Energis is to be rescued by its banks in a move which will see shares in the troubled telecoms company de-listed from the London market and Archie Norman, the former chairman of the supermarket chain Asda, installed as chairman.
Details of the rescue deal, being put together by the company's 16-strong bank group, could be announced as early as this week, bringing to an end attempts by venture capital houses to grab the UK business.
Mr Norman, the Conservative MP who had headed a bid for Energis by the venture capital firm Permira, will appoint a new management team once the deal has been formally agreed.
It is unclear whether Energis' current chief executive, David Wickham, and finance director Bill Trent will remain in their positions.
"He [Mr Norman] has made it clear for some time that he wants to come back and do something in business and given his involvement with Permira, I think it's a natural thing that he was considered," one banking source said.
Energis' banks, which are owed some £690m, are understood to be preparing to inject an extra £150m of cash into the business while also carrying out a debt restructuring that will see them and bondholders seize control at the expense of shareholders.
Such a deal would also see shares in Energis de-listed from the London Stock Exchange and the company taken private although it is likely to be re-floated in the future.
The move follows months of negotiations with various venture capital firms which had culminated in a final bid from a consortium comprising Apax Partners, Carlyle Group and Credit Suisse First Boston.
The banks are said to have dismissed the latest offer put forward by the consortium as "opportunistic" since its proposal would have forced them to write off up to £300m of their loans.
The consortium had planned to leave Energis with about £400m of debt and, like the banks, was looking to inject some £150m worth of cash into the business.
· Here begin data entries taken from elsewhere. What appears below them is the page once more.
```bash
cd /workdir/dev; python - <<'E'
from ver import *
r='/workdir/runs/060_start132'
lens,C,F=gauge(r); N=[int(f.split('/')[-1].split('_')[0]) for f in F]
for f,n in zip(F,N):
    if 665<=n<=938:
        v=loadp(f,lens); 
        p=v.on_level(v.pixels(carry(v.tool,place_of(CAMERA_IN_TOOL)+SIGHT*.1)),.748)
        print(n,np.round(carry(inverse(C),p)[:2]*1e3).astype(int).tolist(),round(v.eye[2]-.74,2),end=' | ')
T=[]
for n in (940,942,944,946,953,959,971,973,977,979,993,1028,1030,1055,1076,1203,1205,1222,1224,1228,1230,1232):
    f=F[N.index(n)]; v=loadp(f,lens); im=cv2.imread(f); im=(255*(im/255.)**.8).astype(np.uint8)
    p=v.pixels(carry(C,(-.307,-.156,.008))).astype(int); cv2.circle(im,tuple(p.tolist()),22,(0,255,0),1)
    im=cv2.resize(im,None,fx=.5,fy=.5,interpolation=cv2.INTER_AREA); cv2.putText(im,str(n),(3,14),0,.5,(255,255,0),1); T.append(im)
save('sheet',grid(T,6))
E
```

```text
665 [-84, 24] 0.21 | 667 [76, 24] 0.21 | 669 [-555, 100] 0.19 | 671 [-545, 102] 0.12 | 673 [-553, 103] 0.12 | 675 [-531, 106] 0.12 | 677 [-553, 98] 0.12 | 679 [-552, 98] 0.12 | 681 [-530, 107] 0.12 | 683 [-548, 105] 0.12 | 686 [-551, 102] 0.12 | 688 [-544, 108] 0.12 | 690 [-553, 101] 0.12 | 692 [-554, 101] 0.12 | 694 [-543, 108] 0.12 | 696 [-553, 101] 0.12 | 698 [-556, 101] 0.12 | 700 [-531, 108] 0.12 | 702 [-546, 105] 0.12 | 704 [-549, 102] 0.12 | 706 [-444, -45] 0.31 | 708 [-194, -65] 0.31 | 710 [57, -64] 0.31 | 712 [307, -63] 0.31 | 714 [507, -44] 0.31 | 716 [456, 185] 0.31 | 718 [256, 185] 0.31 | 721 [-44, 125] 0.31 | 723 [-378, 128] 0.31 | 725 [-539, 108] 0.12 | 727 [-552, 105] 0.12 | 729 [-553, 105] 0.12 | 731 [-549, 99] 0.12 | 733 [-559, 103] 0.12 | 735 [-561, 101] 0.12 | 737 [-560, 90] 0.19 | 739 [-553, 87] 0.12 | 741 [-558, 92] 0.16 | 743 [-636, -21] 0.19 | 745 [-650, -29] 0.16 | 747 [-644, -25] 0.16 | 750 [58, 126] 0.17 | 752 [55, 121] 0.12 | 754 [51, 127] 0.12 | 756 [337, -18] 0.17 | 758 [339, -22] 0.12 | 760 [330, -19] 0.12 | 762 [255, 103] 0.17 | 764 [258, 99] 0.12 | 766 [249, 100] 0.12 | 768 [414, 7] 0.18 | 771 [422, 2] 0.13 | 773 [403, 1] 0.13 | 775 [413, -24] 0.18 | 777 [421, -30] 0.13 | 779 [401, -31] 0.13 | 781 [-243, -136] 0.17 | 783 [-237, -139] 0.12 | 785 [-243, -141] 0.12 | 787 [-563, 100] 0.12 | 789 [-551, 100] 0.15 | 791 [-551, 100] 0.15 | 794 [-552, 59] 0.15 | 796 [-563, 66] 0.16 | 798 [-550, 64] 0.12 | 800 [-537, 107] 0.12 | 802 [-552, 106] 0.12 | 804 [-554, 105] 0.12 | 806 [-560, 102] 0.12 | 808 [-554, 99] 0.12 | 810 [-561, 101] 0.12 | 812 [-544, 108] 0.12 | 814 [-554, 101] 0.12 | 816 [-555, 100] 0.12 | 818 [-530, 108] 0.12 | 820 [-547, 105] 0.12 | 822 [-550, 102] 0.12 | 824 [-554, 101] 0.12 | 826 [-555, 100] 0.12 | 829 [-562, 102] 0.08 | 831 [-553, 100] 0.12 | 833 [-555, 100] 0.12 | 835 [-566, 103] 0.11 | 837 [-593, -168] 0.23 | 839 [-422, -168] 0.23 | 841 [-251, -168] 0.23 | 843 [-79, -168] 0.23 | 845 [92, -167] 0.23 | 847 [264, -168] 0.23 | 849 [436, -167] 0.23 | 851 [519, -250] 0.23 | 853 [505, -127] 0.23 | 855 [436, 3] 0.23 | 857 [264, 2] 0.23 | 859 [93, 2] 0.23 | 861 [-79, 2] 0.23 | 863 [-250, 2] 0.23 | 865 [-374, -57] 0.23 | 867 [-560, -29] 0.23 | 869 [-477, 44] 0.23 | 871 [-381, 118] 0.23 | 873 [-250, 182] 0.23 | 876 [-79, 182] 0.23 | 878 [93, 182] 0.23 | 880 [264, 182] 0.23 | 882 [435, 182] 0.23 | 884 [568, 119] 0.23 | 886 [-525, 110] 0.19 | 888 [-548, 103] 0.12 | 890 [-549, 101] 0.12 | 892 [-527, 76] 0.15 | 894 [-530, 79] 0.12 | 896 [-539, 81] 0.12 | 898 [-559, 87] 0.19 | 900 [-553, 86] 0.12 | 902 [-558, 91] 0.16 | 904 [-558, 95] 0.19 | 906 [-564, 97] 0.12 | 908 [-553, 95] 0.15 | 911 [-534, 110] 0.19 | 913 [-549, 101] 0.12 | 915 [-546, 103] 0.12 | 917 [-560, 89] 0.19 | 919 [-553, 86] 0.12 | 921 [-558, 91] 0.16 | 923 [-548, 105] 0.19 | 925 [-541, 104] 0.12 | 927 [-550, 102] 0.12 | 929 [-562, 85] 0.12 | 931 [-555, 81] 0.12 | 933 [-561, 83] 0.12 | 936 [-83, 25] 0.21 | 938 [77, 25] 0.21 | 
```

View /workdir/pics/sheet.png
It is thought to have put forward an improved offer that paved the way for bankers to get more upside if the business met certain performance targets in the future.
Shares in Energis collapsed earlier this year after it admitted it would breach the banking covenants attached to newly-negotiated loans. It has since been holding talks with banks, bondholders and potential investors with a view to recapitalising the business or selling it.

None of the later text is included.